McElrea was keen to point out that some of the hydrophobic coatings that have been used for quite some time to cover clothing, footwear, pots and pans etc. have typically contained harmful substances like PTFE, PFOA, and PFOS. It is an unfortunate tradeoff that materials which repel water are often toxic (even carcinogenic) and non-biodegradable.
Leading companies like Nike, Apple, Goretex, Patagonia etc. have outlawed these materials and they are in turn being banned by state and national governments across the US, so companies like Semblant could hold the key to making waterproofing more sustainable.
No more watery graves
Whether you are after a waterproof phone, or want to do something to protect your existing handset, there's a variety of solutions out there. It looks certain that the future will be full of waterproof gadgets, thanks to the technologies being developed by P2i, HzO and Semblant - and the costs of adding in this feature are offset by the increased consumer confidence in the device.
Put simply, it'll be a hygiene factor: when most brands offer it, phones that don't repel water will be seen as useless.
There's little needed to convince consumers that it should be a default feature of any future smartphone, and of course manufacturers are striving for better device reliability to give us a longer-lasting product.
It's a safe bet that in the near future, virtually every new smartphone will come bearing some form of the liquid-guarding technology.
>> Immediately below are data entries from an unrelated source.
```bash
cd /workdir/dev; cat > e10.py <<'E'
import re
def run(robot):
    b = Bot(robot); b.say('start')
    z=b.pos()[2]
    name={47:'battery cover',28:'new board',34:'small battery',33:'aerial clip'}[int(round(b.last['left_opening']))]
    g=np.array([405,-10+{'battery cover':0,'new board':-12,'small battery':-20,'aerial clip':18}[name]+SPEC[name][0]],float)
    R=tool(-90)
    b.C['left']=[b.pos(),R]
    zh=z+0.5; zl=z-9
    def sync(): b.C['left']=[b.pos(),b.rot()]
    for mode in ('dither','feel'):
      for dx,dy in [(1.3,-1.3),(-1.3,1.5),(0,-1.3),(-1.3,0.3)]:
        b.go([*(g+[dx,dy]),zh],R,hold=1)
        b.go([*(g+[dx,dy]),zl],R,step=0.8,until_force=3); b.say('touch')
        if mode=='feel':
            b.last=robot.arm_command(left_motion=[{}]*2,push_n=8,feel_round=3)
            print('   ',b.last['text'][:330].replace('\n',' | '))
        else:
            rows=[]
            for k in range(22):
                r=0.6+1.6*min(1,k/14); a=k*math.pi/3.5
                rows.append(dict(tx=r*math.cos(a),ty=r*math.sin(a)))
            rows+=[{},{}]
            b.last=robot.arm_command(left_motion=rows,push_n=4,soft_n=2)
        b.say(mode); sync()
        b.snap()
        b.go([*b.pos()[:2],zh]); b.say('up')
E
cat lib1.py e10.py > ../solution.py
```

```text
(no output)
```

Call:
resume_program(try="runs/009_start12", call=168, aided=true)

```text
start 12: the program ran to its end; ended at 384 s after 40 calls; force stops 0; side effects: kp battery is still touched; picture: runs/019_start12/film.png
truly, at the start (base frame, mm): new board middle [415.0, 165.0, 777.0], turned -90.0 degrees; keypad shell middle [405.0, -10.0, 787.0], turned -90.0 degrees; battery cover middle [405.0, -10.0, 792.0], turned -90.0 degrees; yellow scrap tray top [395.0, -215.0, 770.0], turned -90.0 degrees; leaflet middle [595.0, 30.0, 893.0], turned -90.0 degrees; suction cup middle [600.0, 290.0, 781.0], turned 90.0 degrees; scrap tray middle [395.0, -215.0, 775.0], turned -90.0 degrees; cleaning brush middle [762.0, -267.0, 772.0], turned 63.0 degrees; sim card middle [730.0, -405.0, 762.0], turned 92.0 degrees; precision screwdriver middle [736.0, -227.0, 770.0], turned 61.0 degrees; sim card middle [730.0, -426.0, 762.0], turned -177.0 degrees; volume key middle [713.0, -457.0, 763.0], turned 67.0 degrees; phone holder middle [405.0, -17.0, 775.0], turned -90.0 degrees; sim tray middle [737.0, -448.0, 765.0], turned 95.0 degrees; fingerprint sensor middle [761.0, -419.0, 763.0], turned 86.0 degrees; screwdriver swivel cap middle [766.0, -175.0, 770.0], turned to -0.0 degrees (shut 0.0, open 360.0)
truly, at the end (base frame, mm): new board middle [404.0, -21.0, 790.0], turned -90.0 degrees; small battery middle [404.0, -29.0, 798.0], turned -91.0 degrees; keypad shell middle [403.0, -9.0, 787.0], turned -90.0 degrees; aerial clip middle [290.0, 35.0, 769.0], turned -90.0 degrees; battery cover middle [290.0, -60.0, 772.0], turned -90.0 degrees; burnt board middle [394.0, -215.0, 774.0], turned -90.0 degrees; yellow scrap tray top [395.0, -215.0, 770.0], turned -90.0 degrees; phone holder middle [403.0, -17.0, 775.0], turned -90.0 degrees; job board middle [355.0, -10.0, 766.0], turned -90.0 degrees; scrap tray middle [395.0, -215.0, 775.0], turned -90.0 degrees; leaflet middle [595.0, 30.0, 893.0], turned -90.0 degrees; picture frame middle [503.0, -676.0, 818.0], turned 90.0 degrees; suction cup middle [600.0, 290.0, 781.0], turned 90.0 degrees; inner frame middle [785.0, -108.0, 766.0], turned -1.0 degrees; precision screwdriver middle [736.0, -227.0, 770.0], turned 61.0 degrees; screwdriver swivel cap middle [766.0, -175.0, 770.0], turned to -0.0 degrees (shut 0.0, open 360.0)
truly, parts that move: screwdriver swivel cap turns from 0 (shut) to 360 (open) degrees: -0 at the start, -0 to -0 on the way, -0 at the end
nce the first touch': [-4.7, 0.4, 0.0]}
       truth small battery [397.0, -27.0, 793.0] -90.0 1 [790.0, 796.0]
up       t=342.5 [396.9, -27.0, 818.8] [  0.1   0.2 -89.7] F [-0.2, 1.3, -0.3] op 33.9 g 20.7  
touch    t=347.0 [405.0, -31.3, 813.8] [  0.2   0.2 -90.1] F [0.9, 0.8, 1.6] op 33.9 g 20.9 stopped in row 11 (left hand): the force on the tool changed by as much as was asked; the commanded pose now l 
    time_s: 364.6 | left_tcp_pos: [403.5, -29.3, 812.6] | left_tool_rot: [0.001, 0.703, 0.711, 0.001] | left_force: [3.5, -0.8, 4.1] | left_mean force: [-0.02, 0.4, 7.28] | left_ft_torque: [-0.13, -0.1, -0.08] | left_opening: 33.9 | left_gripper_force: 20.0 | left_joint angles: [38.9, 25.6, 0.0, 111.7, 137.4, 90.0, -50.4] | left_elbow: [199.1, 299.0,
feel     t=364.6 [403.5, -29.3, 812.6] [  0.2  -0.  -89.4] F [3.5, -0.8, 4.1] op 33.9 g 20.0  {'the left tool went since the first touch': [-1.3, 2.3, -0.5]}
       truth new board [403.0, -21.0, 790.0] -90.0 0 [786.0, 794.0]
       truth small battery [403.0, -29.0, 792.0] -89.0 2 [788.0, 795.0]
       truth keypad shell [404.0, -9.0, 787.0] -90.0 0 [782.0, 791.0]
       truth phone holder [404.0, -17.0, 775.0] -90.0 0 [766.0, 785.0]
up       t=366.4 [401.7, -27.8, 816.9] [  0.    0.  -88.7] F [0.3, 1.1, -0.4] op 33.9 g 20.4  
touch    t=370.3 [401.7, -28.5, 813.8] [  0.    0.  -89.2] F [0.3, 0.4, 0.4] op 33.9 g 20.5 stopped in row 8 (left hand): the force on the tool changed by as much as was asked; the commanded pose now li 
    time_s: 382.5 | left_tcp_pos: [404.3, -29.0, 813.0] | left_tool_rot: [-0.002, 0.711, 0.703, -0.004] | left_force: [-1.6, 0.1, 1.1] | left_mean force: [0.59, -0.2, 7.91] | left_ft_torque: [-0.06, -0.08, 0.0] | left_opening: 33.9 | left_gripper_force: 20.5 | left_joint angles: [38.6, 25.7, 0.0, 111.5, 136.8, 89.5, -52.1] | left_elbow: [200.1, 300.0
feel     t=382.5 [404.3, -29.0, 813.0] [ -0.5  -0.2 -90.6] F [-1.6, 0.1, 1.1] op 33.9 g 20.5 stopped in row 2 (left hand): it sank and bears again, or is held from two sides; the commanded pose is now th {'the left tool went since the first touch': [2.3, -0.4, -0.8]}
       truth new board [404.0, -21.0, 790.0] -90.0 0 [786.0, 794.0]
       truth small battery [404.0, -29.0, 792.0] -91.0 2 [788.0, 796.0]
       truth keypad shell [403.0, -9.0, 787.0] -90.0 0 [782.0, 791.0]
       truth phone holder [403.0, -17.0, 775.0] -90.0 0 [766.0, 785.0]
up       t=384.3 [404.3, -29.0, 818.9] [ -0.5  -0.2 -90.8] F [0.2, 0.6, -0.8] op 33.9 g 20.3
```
But that's just the start of it - the techniques that save our phones from drowning will make us healthier and keep our phones looking smarter, according to Dr. Coulson of P2, who sees a big future in nanotechnologies and other protective coatings.
"This is just the beginning for invisible coatings on electronic devices. The future will see the likes of anti-scratch, anti-fingerprint and even antimicrobial coatings as standard – all applied at such a tiny scale that you won't even know it's there" he told us.
And the best bit: you won't even notice it's there.